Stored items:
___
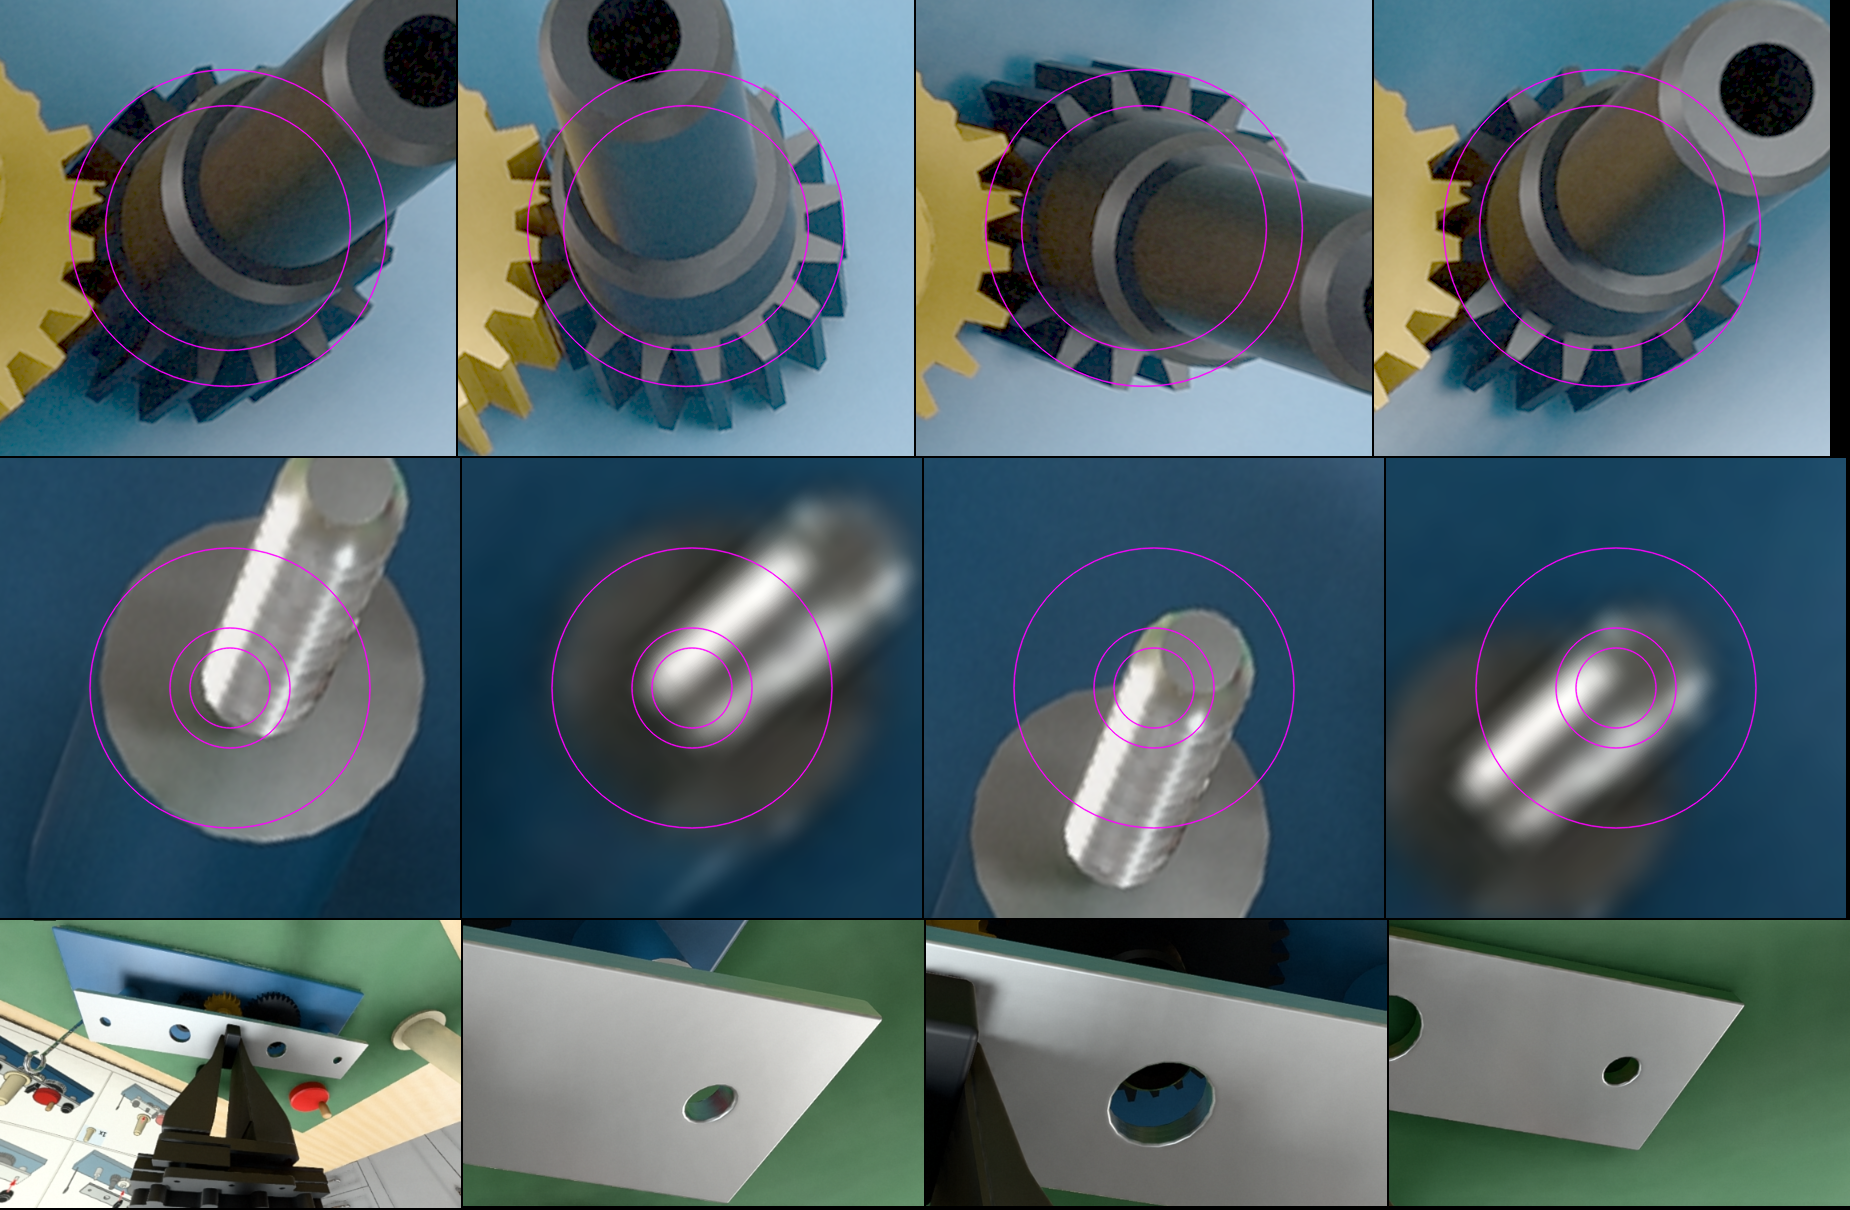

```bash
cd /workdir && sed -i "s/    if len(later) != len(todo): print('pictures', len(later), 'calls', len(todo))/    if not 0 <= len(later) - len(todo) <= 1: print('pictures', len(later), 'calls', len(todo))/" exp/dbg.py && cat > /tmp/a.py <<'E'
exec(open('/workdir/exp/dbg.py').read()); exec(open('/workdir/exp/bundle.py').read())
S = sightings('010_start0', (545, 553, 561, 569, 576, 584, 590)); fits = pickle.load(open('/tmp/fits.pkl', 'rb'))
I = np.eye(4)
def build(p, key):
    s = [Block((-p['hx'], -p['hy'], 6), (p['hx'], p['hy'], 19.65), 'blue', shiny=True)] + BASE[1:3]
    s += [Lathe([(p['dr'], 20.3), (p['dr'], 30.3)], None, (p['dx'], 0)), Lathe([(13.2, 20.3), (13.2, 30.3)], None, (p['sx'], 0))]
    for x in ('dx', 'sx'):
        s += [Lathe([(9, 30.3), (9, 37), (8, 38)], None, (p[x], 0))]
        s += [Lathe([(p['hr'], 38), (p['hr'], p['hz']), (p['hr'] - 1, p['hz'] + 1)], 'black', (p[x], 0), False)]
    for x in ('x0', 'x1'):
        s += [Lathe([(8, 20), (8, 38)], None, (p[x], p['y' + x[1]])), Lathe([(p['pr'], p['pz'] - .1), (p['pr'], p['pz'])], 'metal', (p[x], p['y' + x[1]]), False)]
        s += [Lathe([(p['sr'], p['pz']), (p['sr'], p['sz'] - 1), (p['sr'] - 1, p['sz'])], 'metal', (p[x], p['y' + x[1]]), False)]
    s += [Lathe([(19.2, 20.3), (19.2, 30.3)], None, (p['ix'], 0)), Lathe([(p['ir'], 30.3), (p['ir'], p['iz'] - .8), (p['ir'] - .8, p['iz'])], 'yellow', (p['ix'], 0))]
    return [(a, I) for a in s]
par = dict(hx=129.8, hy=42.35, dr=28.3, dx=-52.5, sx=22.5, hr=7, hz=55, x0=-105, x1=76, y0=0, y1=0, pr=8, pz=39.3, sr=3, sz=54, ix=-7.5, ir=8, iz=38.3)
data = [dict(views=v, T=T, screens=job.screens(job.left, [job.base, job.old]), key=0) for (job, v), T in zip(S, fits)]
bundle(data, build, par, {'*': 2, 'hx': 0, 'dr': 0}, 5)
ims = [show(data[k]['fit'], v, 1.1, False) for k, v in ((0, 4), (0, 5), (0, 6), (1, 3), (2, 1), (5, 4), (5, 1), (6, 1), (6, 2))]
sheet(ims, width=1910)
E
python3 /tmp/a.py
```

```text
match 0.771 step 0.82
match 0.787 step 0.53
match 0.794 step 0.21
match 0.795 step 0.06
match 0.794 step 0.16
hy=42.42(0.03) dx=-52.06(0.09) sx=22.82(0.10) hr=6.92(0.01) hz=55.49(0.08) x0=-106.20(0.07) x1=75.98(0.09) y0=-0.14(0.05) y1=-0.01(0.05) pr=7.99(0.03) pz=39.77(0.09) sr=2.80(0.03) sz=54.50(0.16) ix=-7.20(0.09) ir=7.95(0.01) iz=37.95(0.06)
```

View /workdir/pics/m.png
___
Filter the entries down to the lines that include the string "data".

data = [dict(views=v, T=T, screens=job.screens(job.left, [job.base, job.old]), key=0) for (job, v), T in zip(S, fits)]
bundle(data, build, par, {'*': 2, 'hx': 0, 'dr': 0}, 5)
ims = [show(data[k]['fit'], v, 1.1, False) for k, v in ((0, 4), (0, 5), (0, 6), (1, 3), (2, 1), (5, 4), (5, 1), (6, 1), (6, 2))]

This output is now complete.